Words were integral to two performances, both at The Jazzlab. I have reviewed Andrea Keller’s Still Night: Music in Poetry previously, but on the festival’s final night I was even more impressed by this exploration of our feelings about death using sung poetry. Vince Jones’s voice grew stronger during the set, alternating and harmonising in perfect synergy with Gian Slater’s exquisite vocals, especially for If Death is Kind and the closing I am a little church (no great cathedral). Julien Wilson (reeds) and Stephen Magnusson (guitar) add so much to this work, which will be recorded when funds permit.

Pianist Hue Blanes utilised the words of speeches in his PBS Young Elder of Jazz Commission entitled Things That Have Been Said. Blanes assembled a formidable quartet for this imaginative work and the challenge was to integrate recorded fragments of speech with his music. At times I struggled to pick up the words amid the superbly executed musical contributions, and found it difficult to digest both simultaneously. Yet there was more than mere humour in the insertion of Donald Trump’s “we will determine the future of the world for many, many people” and the space given to Martin Luther King Jr’s famous “I have a dream” lines was ideal. The closing Eulogy featuring musicians speaking was most effective, but overall I wonder whether the spoken words could also be delivered visually to enhance the impact of this adventurous work.

Adventurous also was Kira Kira, the presentation of four compositions commissioned under the MIJF’s International Exchange program and featuring Australians Alister Spence (fender rhodes and effects) and Tony Buck (drums and percussion) with Japanese artists Satoko Fujii (piano) and Natsuki Tamura (trumpet). This song cycle created as a result of an ongoing relationship between Spence and Fujii was an absolute triumph and for me the highlight of this festival. From the moment these four began their first texturally spectacular piece I was riveted — so much so that I find it hard to explain its appeal. Yet these pieces held me entranced as they changed, developed, and evolved, creating tension and holding attention in sequences that never lacked the ability to engross. I tore myself away to make another concert as Tamura’s horn rose in resplendent glory, as I left pondering the fact that the appeal of these pieces was not in swing or in melody or in virtuosic solos, but in incredibly successful collectivism and mutual awareness of the creative process.

It was a similar yet vastly different collectivism that made the Jim Black Quartet work so well at The Toff. Black’s ability at the drum kit, along with his energy and enthusiasm, would be enough to guarantee satisfaction, but the synergy — there’s that word again — between him and Julien Wilson on reeds, Chris Hale on electric bass and Stephen Magnusson on guitar made this so much more. Throughout the set there were times when individuals took prominence, but this outing was far removed from some in which solo follows solo. Instead, it seemed as if what emerged was being developed on the run by those involved. This was music going somewhere, but the destination was most likely not predetermined.

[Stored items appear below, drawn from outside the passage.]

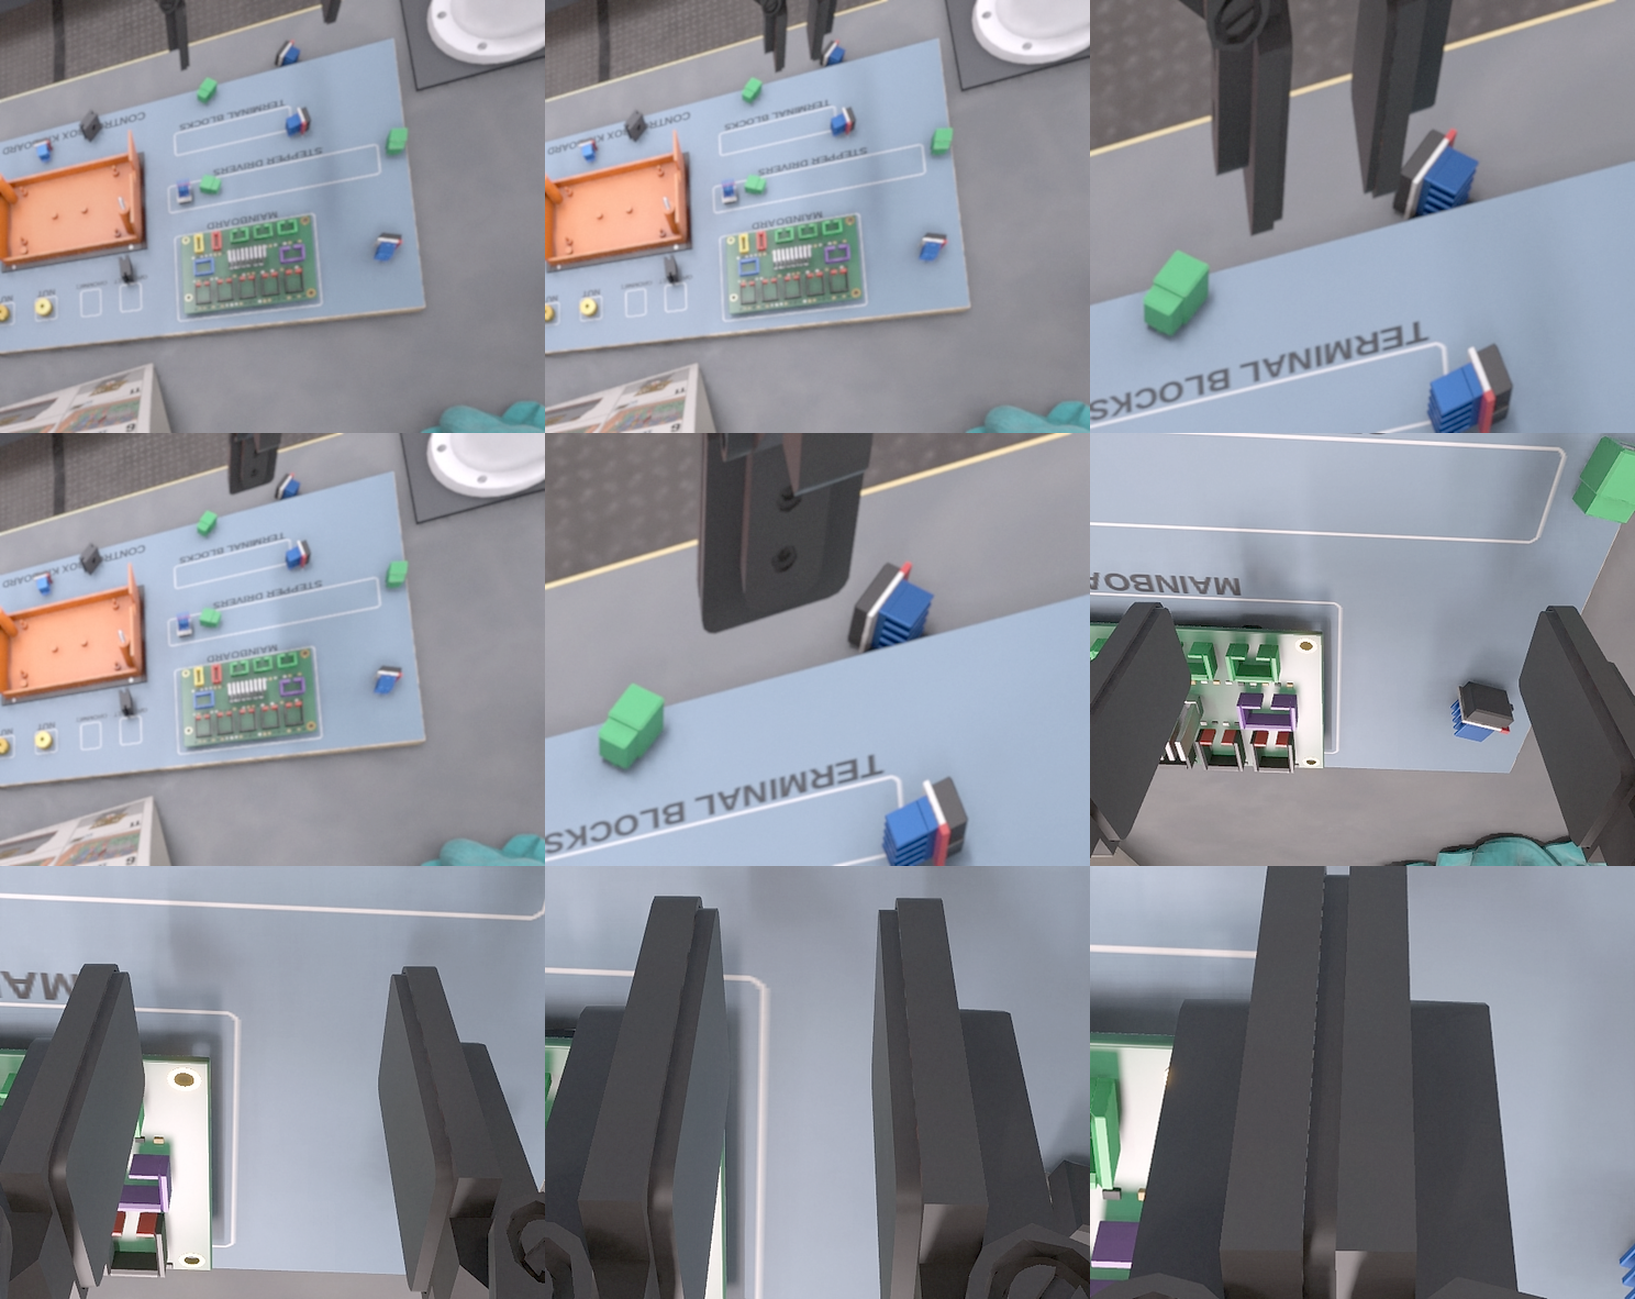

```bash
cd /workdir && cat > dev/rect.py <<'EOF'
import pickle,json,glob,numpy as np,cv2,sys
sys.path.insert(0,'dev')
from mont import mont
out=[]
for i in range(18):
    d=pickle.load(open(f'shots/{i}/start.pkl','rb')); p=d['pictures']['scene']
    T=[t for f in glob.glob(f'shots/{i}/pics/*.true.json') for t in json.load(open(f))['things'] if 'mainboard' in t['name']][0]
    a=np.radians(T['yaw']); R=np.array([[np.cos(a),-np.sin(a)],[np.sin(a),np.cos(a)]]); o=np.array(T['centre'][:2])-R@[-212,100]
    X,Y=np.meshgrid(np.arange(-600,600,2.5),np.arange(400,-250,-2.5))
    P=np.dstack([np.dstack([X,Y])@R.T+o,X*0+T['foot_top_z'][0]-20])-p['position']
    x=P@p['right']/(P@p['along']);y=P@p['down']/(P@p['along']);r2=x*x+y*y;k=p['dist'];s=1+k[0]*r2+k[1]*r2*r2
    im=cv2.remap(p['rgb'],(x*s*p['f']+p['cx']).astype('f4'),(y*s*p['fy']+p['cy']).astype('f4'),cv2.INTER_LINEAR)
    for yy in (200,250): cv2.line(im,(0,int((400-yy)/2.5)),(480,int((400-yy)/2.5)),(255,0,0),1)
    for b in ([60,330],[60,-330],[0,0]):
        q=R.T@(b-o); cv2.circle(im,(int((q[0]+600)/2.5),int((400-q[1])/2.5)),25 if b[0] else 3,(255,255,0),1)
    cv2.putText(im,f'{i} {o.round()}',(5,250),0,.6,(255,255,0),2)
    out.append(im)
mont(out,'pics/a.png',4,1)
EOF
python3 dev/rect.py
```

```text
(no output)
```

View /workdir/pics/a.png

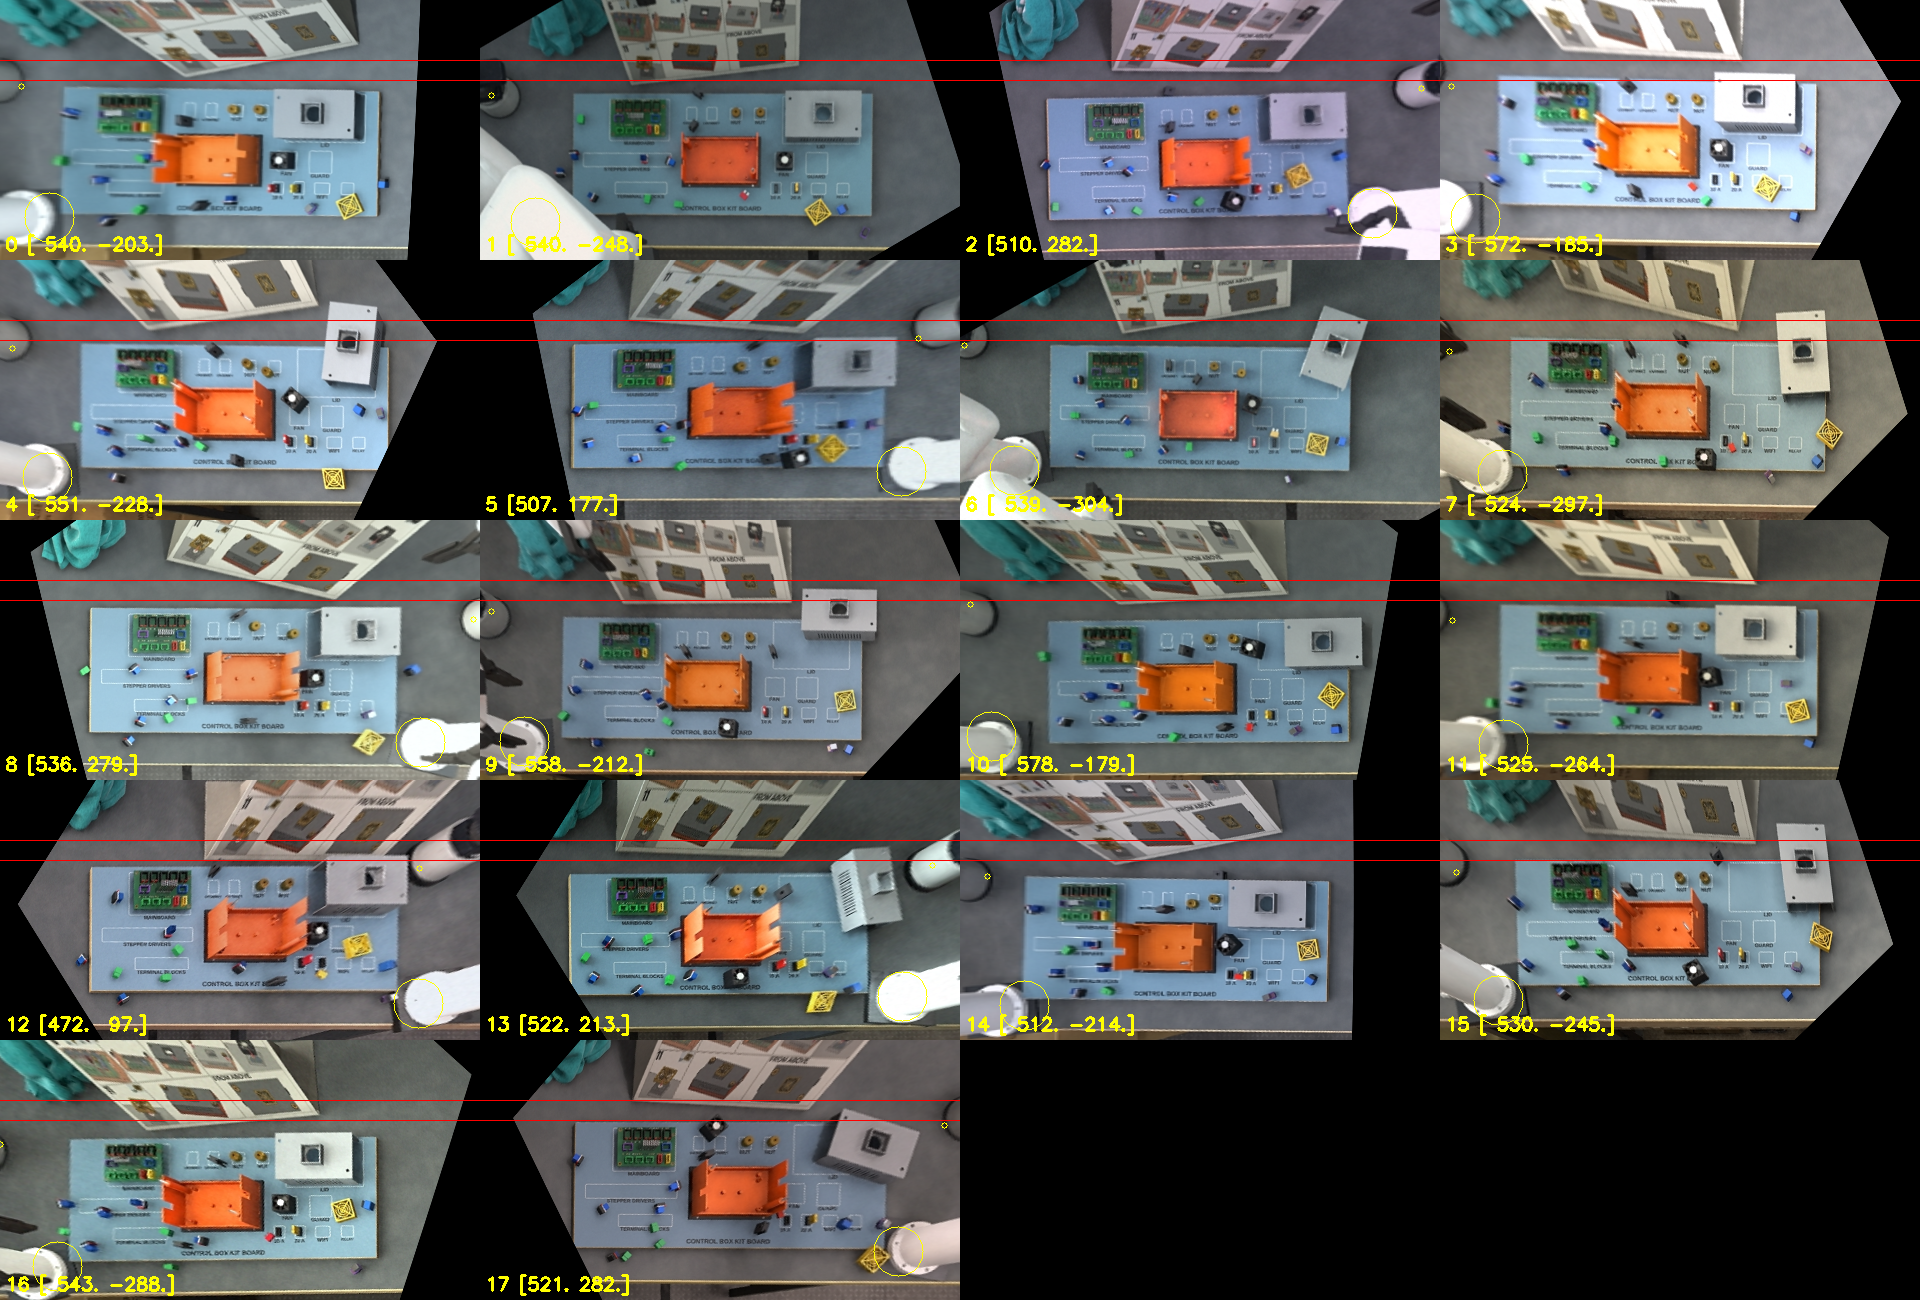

Energy generated from the drum kit was also a feature of Ari Hoenig’s trio from the US with Nitai Hershkovits on piano and Or Bareket on bass. Hoenig is a frequent visitor to Australia and much-loved because of his ability at the kit and wildly enthusiastic approach, which includes his party trick of tuning the drums so that he can play melodies. There was plenty of drama, power and finesse in Hershkovits’ expressive playing and I loved the way this trio varied dynamics and tempo, all three attentive to each other’s changes throughout.

Attentiveness is written all over the face of Bill Frisell, even when the lighting (from behind his head) at The Jazzlab puts his hint of a smile in deep shadow (Note to self: resist indulgent comments related purely to photography). What a treat to see and hear Frisell up close along with Thomas Morgan on bass and Rudy Royston on drums. You don’t want to be anywhere else when you’re immersed in this trio’s extended-play pieces that pulsate and undulate as they explore and rework simple melodies.

It no doubt helped that I’d watched Emma Franz’s documentary on Frisell a few hours earlier, but my feeling was that this music was akin to a living being going through accelerated evolution yet without any hurry, constantly adapting and developing in a seamless manner, the parts forming a unity and yet shaping further change. As with the Jim Black Quartet, it’s the journey rather than the destination that seems to matter for Frisell as momentum ebbs and flows. Moon River was a treat, as were later excursions into toe-tapping country and a Bond tune.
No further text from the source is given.